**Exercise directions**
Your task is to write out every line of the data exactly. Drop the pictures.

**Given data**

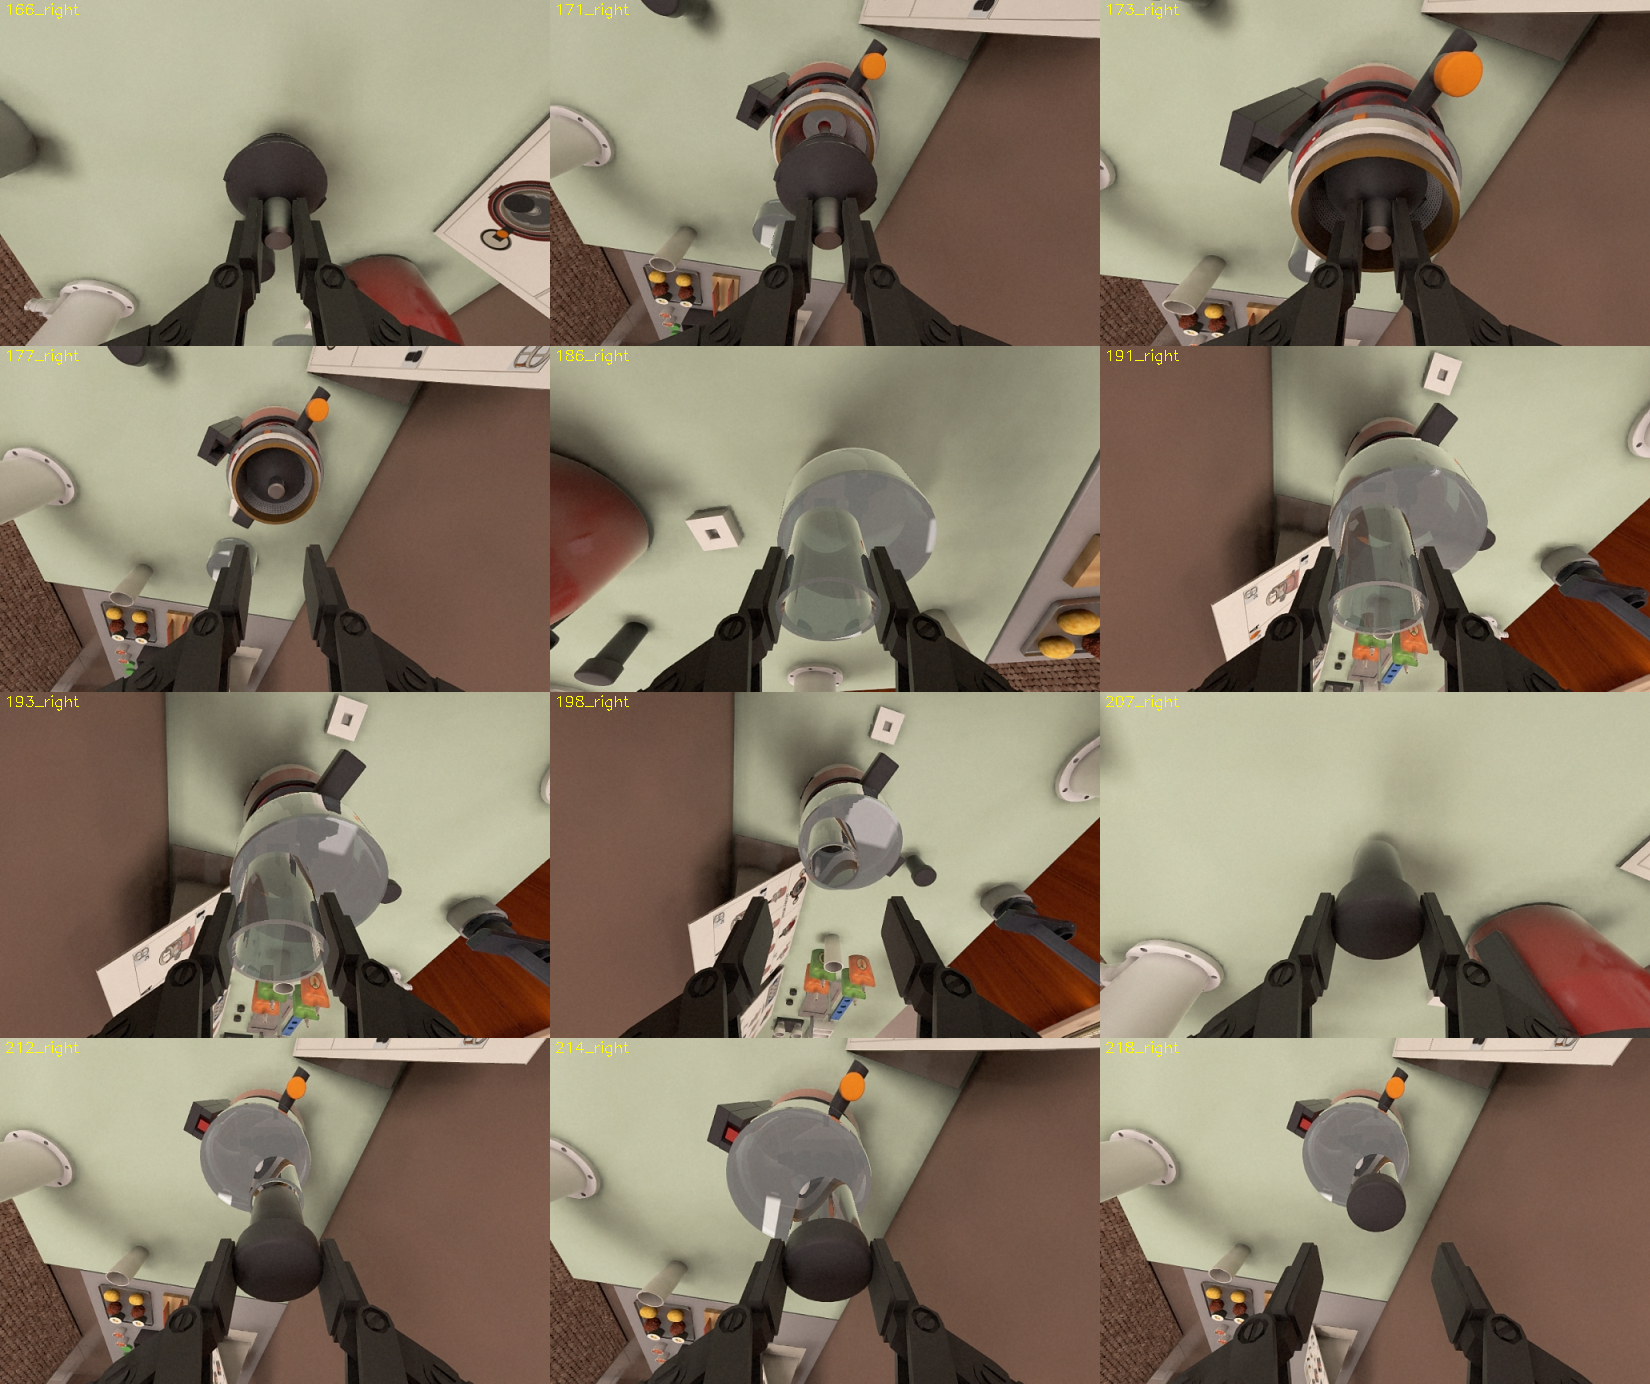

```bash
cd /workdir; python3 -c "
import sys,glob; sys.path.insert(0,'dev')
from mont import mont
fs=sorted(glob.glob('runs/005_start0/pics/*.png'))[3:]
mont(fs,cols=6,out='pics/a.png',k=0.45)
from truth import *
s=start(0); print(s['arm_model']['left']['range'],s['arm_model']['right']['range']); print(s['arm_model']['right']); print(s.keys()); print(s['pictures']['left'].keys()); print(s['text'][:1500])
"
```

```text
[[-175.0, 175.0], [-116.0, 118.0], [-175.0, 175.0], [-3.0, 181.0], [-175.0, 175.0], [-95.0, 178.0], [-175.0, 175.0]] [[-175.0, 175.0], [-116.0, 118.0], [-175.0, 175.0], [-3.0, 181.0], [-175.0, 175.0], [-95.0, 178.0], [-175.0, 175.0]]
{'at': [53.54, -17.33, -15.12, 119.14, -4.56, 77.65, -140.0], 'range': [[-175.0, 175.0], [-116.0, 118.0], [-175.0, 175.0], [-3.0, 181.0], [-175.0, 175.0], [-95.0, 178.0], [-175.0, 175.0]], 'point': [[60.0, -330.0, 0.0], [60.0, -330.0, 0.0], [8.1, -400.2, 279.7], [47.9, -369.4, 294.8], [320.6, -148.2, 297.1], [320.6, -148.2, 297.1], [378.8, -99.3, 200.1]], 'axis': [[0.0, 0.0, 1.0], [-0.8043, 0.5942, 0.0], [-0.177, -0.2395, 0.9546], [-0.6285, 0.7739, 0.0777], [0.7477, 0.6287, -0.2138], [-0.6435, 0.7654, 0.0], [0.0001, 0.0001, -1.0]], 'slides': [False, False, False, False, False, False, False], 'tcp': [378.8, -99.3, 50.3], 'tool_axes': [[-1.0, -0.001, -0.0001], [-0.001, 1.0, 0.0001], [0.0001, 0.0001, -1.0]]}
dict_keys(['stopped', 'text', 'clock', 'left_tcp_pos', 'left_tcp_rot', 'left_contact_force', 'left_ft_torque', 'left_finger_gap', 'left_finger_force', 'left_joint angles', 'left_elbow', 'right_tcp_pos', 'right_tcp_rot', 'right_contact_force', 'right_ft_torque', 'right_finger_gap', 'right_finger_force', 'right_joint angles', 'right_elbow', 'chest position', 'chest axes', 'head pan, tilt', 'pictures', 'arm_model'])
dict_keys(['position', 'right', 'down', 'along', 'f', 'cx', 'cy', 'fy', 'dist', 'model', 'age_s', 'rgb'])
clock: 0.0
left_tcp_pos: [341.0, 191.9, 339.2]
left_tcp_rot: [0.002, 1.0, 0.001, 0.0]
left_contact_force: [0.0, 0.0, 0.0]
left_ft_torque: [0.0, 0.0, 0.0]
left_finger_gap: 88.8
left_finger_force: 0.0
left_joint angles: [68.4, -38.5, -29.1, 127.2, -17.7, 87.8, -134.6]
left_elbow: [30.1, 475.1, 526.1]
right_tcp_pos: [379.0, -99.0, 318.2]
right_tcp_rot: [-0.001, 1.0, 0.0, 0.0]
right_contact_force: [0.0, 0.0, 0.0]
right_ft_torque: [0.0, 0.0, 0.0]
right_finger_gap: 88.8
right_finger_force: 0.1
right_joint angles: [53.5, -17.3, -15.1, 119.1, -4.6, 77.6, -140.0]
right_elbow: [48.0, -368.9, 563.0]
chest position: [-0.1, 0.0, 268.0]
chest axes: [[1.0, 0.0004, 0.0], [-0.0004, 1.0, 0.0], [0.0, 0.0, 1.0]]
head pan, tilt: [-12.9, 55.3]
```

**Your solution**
```bash
cd /workdir; python3 -c "
import sys,glob; sys.path.insert(0,'dev')
from mont import mont
fs=sorted(glob.glob('runs/005_start0/pics/*.png'))[3:]
mont(fs,cols=6,out='pics/a.png',k=0.45)
from truth import *
s=start(0); print(s['arm_model']['left']['range'],s['arm_model']['right']['range']); print(s['arm_model']['right']); print(s.keys()); print(s['pictures']['left'].keys()); print(s['text'][:1500])
"
```

```text
[[-175.0, 175.0], [-116.0, 118.0], [-175.0, 175.0], [-3.0, 181.0], [-175.0, 175.0], [-95.0, 178.0], [-175.0, 175.0]] [[-175.0, 175.0], [-116.0, 118.0], [-175.0, 175.0], [-3.0, 181.0], [-175.0, 175.0], [-95.0, 178.0], [-175.0, 175.0]]
{'at': [53.54, -17.33, -15.12, 119.14, -4.56, 77.65, -140.0], 'range': [[-175.0, 175.0], [-116.0, 118.0], [-175.0, 175.0], [-3.0, 181.0], [-175.0, 175.0], [-95.0, 178.0], [-175.0, 175.0]], 'point': [[60.0, -330.0, 0.0], [60.0, -330.0, 0.0], [8.1, -400.2, 279.7], [47.9, -369.4, 294.8], [320.6, -148.2, 297.1], [320.6, -148.2, 297.1], [378.8, -99.3, 200.1]], 'axis': [[0.0, 0.0, 1.0], [-0.8043, 0.5942, 0.0], [-0.177, -0.2395, 0.9546], [-0.6285, 0.7739, 0.0777], [0.7477, 0.6287, -0.2138], [-0.6435, 0.7654, 0.0], [0.0001, 0.0001, -1.0]], 'slides': [False, False, False, False, False, False, False], 'tcp': [378.8, -99.3, 50.3], 'tool_axes': [[-1.0, -0.001, -0.0001], [-0.001, 1.0, 0.0001], [0.0001, 0.0001, -1.0]]}
dict_keys(['stopped', 'text', 'clock', 'left_tcp_pos', 'left_tcp_rot', 'left_contact_force', 'left_ft_torque', 'left_finger_gap', 'left_finger_force', 'left_joint angles', 'left_elbow', 'right_tcp_pos', 'right_tcp_rot', 'right_contact_force', 'right_ft_torque', 'right_finger_gap', 'right_finger_force', 'right_joint angles', 'right_elbow', 'chest position', 'chest axes', 'head pan, tilt', 'pictures', 'arm_model'])
dict_keys(['position', 'right', 'down', 'along', 'f', 'cx', 'cy', 'fy', 'dist', 'model', 'age_s', 'rgb'])
clock: 0.0
left_tcp_pos: [341.0, 191.9, 339.2]
left_tcp_rot: [0.002, 1.0, 0.001, 0.0]
left_contact_force: [0.0, 0.0, 0.0]
left_ft_torque: [0.0, 0.0, 0.0]
left_finger_gap: 88.8
left_finger_force: 0.0
left_joint angles: [68.4, -38.5, -29.1, 127.2, -17.7, 87.8, -134.6]
left_elbow: [30.1, 475.1, 526.1]
right_tcp_pos: [379.0, -99.0, 318.2]
right_tcp_rot: [-0.001, 1.0, 0.0, 0.0]
right_contact_force: [0.0, 0.0, 0.0]
right_ft_torque: [0.0, 0.0, 0.0]
right_finger_gap: 88.8
right_finger_force: 0.1
right_joint angles: [53.5, -17.3, -15.1, 119.1, -4.6, 77.6, -140.0]
right_elbow: [48.0, -368.9, 563.0]
chest position: [-0.1, 0.0, 268.0]
chest axes: [[1.0, 0.0004, 0.0], [-0.0004, 1.0, 0.0], [0.0, 0.0, 1.0]]
head pan, tilt: [-12.9, 55.3]
```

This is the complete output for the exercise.